Questo è il disastro da cui discende la cosiddetta crisi. E invece «si è raccontato alla gente che è la spesa pubblica, la spesa per il settore pubblico, ciò che costituisce il problema, il male dell’economia, e che quindi bisogna tagliare servizi pubblici, privatizzare, vendere i beni collettivi, licenziare i pubblici dipendenti, aumentare le tasse cioè fare la cosiddetta austerità, nascondendo così la vera causa del dissesto dei conti pubblici». In realtà sono stati i banchieri che «hanno usato i conti pubblici, cioè i governi, per chiudere i buchi da loro stessi scavati a fini di profitto privato». In Italia è successo col Monte dei Paschi di Siena. Ma la tragedia a monte è la progressiva scarsità di moneta a partire dal 1981, storico divorzio fra Tesoro e Bankitalia. Da allora, «i detentori del debito pubblico italiano sono principalmente soggetti finanziari». Nuove tasse? Ci provò Monti, tagliando le gambe al settore immobiliare provocandone il crollo, determinante per la cronicizzazione della recessione. E oggi sono i sindacati che chiedono altre tasse per uscire dal tunnel?

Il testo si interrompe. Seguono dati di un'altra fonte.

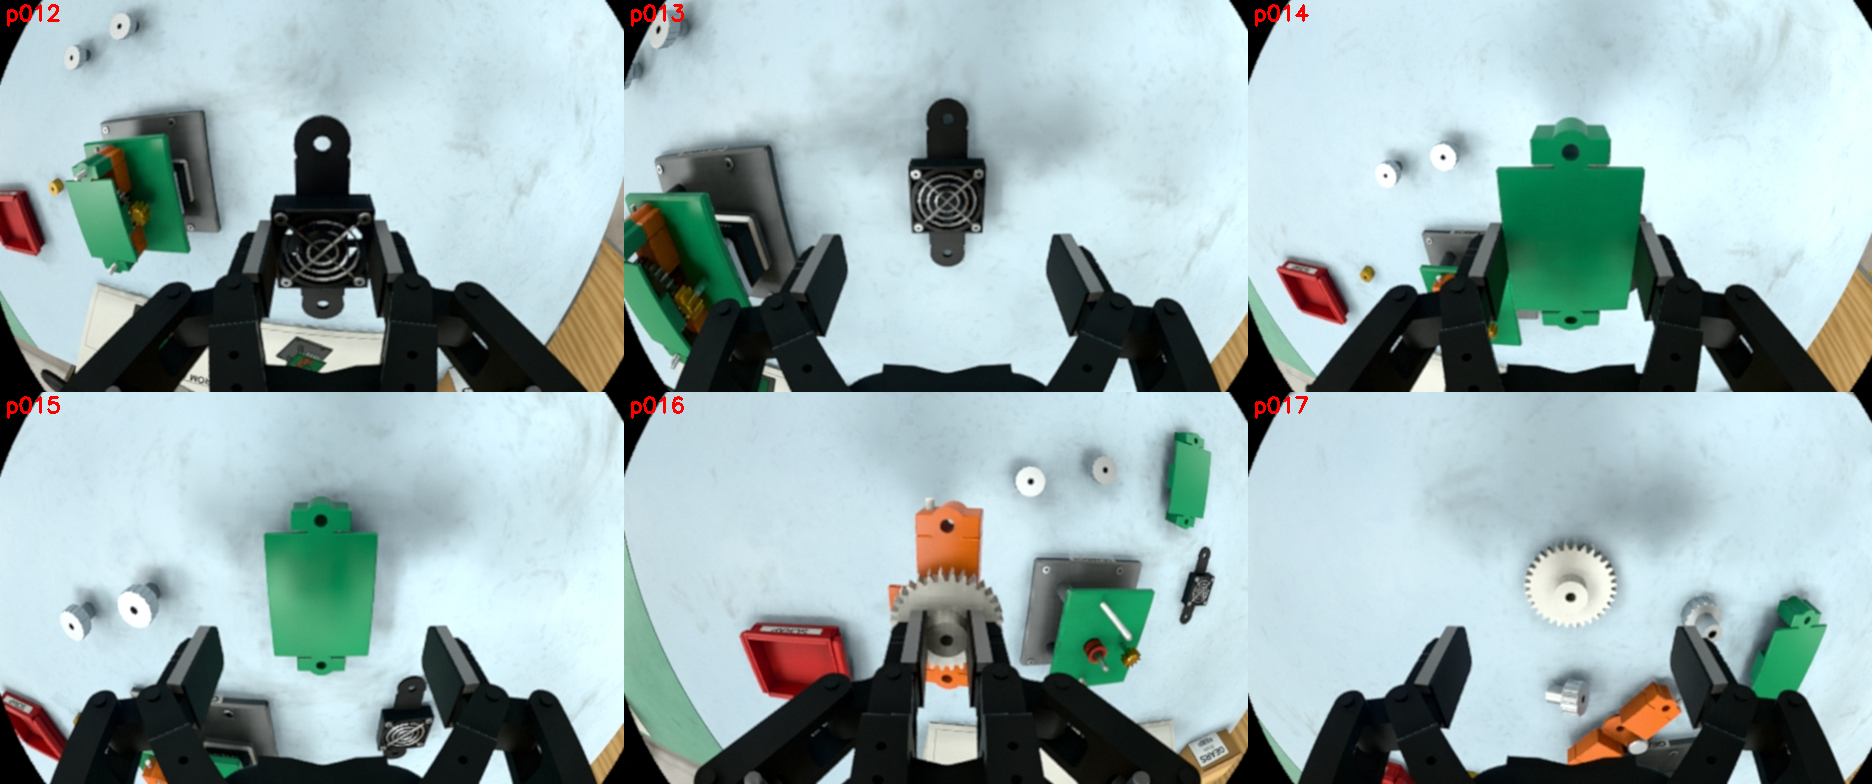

L’atteggiamento della sinistra sindacale, benché giustamente motivato dalla rabbia sociale contro le palesi diseguaglianze alimentate dal governo Renzi, non aiuta a risolvere il problema. «Tutto questo insieme di menzogne e di false rappresentazioni della realtà, somministrato in modo martellante al popolo, serve a fargli accettare una politica tributaria e finanziaria che consente di trasferire sempre più denaro dal contribuente e dalla spesa per la società alle tasche di banchieri e finanzieri attraverso sia gli interessi sul debito pubblico, che gli aiuti di Stato alle banche, che gli stanziamenti multimiliardari in favore di organismi di sostegno alle banche come il Mes», conclude Della Luna. «In sostanza, quindi, lo schema politico è il seguente: compiere operazioni che generano profitto e instabilità; alimentare l’instabilità e usarla per creare allarme sociale; dare di questa situazione una falsa spiegazione alla gente, che la disponga ad accettare non solo i peggioramenti avvenuti, ma anche ulteriori sacrifici in termini sia economici che di diritti anche politici, come necessari per evitare il disastro; usare questi sacrifici per arricchirsi ulteriormente». Ecco perché l’oligarchia si oppone all’unica possibile soluzione democratica: libera emissione di moneta pubblica per sostenere il sistema economico, aziende e posti di lavoro.